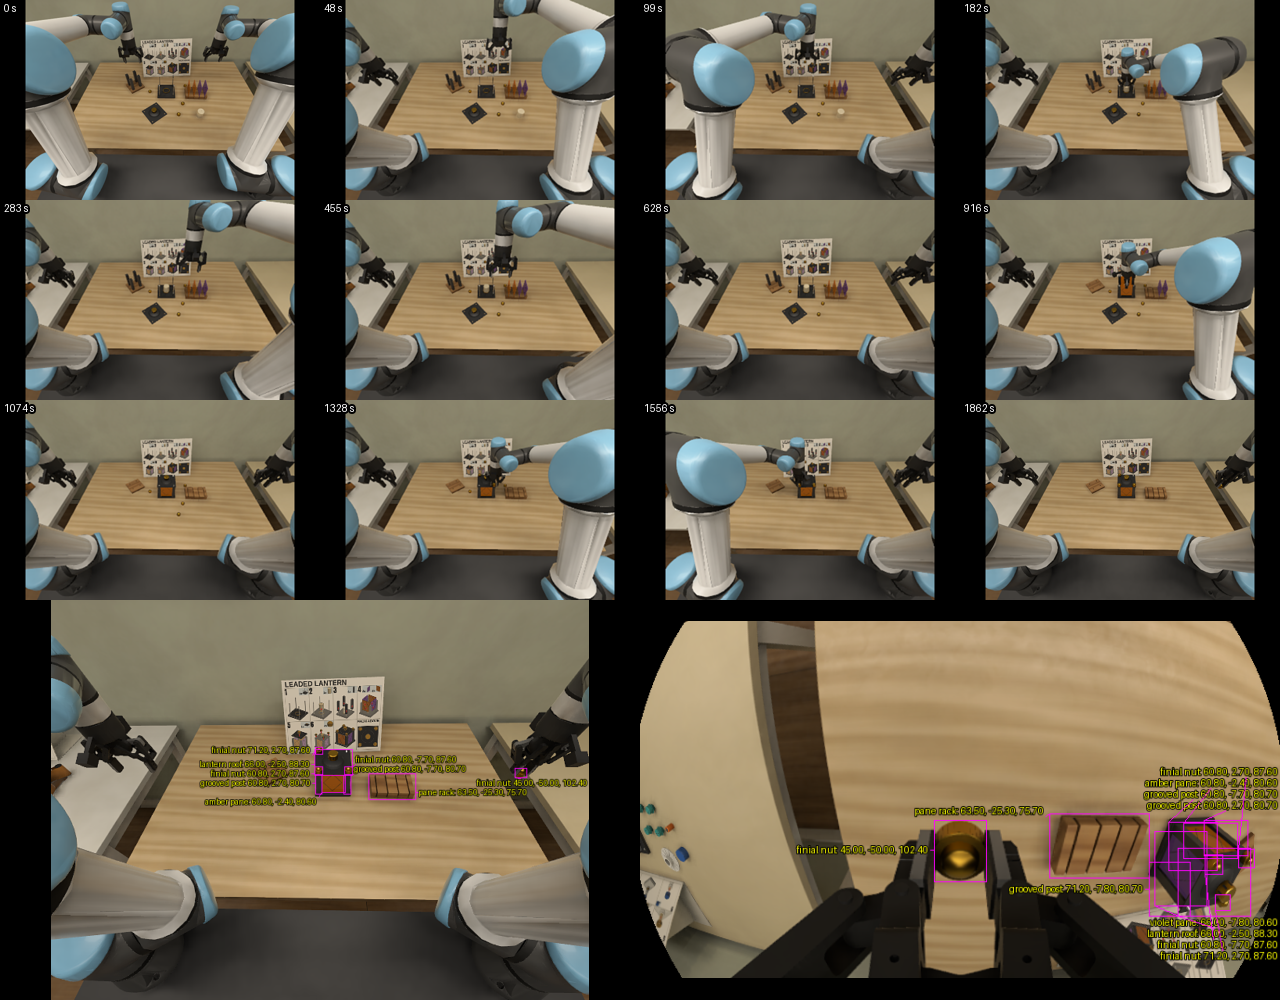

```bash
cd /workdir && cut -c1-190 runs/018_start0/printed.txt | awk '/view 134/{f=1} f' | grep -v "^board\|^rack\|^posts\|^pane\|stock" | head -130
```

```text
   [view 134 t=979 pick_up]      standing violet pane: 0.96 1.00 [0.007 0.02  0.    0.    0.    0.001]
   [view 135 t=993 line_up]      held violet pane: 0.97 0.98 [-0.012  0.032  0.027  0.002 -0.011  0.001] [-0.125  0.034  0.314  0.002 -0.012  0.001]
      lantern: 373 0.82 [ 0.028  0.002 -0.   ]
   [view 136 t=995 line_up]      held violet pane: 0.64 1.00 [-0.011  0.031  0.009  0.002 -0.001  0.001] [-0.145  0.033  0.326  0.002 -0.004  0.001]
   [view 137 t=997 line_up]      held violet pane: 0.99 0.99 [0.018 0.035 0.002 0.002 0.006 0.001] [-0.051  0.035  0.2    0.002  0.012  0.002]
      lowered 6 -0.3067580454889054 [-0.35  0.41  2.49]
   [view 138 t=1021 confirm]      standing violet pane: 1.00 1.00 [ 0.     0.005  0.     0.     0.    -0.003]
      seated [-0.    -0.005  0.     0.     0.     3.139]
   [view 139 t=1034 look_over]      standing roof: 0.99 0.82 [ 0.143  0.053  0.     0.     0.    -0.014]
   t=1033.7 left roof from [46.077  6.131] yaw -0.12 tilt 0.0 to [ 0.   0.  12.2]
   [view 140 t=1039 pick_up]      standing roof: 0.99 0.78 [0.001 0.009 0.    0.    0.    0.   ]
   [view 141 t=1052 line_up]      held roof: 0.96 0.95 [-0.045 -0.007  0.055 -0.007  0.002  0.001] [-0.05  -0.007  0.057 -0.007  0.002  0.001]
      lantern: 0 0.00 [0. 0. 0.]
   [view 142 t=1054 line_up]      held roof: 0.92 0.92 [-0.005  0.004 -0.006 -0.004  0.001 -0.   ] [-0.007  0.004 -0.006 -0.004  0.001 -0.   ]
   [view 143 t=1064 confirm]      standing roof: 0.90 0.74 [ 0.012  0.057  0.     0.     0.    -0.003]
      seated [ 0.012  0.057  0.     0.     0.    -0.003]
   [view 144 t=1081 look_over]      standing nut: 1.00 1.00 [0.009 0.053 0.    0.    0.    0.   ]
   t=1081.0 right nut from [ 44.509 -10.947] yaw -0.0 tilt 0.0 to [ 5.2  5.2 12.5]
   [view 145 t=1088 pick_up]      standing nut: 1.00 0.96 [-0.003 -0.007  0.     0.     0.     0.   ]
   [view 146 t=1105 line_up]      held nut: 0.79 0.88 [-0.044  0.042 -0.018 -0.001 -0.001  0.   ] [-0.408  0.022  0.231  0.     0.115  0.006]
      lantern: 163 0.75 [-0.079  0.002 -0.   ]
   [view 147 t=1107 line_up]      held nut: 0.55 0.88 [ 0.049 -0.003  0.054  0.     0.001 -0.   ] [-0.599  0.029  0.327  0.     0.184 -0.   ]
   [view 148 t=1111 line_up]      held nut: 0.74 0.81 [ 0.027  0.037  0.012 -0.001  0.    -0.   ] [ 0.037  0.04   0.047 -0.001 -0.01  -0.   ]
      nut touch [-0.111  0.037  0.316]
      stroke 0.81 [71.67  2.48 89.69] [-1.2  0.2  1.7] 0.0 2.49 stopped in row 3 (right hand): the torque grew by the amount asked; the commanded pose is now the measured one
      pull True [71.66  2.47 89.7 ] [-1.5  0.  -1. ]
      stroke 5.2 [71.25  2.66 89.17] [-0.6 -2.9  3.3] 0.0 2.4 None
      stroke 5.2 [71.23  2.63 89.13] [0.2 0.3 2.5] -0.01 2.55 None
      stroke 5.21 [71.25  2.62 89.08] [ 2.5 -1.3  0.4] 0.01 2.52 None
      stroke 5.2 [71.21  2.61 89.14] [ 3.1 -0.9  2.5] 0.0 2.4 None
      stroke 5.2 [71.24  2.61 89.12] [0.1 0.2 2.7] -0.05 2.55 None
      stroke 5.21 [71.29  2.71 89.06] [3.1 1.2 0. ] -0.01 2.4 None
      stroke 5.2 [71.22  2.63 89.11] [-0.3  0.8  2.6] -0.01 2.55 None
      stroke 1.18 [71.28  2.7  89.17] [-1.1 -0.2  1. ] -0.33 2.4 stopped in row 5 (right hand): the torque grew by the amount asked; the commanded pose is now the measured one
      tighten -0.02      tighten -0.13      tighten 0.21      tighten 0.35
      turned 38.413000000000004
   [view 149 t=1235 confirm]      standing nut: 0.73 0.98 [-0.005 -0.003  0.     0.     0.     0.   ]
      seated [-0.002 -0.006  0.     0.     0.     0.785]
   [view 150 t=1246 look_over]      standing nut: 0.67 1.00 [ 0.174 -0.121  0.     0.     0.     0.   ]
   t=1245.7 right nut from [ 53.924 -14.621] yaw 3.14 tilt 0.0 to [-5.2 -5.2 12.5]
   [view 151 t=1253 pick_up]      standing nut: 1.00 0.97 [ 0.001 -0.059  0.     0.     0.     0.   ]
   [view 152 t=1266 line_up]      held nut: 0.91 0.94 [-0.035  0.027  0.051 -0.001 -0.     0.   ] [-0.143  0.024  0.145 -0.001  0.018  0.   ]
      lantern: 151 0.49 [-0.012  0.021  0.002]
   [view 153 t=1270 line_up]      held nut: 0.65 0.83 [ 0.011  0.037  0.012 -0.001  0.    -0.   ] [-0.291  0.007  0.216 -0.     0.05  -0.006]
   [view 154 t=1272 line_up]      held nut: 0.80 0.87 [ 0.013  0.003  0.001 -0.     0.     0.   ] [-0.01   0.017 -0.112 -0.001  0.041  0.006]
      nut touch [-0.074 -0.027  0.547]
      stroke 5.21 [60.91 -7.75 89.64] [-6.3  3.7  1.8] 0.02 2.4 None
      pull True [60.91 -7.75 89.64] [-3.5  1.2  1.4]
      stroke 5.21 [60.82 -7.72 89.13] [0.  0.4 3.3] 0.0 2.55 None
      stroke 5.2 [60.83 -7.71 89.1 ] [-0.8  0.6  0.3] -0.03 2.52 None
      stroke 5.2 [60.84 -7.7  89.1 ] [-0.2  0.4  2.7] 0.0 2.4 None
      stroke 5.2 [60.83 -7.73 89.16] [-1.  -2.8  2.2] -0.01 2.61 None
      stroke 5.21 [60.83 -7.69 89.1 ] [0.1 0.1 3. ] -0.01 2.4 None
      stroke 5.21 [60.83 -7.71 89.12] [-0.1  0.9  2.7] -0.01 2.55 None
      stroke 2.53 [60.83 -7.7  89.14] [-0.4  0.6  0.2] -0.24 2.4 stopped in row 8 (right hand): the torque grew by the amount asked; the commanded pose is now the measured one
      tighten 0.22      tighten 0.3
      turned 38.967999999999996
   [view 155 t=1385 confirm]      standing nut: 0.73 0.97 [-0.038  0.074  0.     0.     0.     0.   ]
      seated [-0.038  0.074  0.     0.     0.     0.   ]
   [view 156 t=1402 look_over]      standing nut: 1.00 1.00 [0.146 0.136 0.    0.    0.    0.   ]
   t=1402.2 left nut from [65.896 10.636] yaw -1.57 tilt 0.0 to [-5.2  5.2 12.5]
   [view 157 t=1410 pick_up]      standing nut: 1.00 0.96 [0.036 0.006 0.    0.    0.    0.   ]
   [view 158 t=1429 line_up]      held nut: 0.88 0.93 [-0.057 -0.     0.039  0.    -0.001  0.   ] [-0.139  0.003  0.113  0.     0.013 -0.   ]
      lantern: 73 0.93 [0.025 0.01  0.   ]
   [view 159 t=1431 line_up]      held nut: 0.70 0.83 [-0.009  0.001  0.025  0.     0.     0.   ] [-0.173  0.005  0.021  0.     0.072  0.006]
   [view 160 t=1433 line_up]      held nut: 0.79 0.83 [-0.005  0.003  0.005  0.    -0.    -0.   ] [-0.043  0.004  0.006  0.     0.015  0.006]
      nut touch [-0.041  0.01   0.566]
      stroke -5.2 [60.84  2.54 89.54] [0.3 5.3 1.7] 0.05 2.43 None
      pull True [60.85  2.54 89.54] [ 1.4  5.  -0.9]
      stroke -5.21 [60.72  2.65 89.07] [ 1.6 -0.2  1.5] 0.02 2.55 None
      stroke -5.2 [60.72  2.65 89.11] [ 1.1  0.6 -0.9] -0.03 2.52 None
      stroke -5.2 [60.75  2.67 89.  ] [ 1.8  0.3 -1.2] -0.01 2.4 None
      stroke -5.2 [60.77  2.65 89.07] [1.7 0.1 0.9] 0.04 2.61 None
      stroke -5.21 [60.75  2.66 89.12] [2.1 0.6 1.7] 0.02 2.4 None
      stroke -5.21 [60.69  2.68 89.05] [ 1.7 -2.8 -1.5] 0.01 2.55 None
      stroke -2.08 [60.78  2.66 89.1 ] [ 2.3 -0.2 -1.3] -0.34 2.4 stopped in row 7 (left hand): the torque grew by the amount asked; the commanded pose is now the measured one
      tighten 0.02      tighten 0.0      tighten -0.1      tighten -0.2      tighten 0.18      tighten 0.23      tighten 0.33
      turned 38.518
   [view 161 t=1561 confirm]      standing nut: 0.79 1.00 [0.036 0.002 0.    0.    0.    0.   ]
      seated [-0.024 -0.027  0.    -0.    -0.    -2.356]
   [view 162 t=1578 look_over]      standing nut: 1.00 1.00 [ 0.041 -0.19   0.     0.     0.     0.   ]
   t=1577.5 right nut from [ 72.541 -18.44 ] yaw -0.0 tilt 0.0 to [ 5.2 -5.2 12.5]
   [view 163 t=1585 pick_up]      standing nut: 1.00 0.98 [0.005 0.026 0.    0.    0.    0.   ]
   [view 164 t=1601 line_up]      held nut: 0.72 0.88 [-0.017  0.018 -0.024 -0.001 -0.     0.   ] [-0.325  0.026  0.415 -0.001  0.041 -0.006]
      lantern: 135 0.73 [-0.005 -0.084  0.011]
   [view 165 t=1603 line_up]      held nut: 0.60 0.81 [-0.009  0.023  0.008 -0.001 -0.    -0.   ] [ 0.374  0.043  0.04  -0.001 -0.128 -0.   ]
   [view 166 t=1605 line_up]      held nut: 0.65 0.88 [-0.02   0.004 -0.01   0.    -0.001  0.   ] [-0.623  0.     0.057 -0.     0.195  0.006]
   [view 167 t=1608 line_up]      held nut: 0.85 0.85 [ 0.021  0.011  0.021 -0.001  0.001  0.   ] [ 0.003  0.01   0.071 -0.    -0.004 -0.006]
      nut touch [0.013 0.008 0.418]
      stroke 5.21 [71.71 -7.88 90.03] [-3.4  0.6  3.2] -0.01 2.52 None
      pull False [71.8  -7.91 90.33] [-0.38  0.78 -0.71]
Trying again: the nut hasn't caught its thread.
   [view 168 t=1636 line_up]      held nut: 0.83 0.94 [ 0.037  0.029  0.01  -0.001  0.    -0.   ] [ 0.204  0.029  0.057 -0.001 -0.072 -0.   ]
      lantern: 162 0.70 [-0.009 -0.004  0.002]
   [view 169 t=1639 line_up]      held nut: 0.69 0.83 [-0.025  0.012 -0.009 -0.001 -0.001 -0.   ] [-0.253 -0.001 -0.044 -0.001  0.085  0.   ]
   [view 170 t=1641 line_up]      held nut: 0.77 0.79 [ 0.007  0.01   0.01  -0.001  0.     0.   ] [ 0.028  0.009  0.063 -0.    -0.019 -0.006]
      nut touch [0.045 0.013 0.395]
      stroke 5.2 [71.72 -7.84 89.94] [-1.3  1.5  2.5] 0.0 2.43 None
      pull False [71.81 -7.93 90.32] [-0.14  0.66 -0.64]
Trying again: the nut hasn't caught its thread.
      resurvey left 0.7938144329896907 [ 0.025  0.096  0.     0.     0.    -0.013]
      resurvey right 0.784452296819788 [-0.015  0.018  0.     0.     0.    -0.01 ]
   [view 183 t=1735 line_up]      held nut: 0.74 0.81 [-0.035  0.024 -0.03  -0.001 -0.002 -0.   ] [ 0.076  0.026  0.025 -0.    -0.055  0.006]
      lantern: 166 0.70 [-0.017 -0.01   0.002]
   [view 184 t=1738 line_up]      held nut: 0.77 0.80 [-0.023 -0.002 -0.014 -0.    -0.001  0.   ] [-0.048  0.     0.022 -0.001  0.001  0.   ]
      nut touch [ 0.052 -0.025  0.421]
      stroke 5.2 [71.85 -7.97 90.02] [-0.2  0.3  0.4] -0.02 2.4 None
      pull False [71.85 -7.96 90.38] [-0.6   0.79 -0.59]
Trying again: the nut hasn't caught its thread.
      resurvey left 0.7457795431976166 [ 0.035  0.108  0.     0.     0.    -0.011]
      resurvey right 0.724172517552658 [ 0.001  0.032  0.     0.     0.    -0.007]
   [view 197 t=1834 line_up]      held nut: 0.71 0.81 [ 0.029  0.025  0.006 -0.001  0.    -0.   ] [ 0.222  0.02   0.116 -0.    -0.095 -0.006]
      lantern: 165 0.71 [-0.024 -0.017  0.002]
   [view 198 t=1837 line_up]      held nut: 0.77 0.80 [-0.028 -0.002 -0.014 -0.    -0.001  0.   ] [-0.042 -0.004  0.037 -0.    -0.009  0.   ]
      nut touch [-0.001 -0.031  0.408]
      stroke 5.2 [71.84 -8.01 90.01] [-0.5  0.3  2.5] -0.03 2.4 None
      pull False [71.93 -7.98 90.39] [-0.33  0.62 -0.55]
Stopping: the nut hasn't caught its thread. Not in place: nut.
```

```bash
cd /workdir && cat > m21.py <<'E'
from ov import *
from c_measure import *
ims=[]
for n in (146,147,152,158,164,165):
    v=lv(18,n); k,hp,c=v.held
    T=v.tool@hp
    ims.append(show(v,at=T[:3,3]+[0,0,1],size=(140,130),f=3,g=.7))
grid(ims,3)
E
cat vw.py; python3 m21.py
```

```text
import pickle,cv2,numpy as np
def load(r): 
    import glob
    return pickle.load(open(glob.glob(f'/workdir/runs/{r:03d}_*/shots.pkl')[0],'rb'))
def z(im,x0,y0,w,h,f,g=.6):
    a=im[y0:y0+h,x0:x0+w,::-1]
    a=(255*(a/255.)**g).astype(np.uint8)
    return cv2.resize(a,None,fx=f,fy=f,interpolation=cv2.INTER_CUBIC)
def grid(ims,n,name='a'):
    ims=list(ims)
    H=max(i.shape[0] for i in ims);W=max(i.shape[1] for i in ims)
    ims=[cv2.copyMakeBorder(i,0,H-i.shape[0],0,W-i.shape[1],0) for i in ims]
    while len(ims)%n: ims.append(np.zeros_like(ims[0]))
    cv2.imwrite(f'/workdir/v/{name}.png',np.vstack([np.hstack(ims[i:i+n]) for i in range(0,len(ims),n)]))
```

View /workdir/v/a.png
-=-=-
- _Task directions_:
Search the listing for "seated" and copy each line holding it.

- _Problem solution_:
      seated [-0.    -0.005  0.     0.     0.     3.139]
      seated [ 0.012  0.057  0.     0.     0.    -0.003]
      seated [-0.002 -0.006  0.     0.     0.     0.785]
      seated [-0.038  0.074  0.     0.     0.     0.   ]
      seated [-0.024 -0.027  0.    -0.    -0.    -2.356]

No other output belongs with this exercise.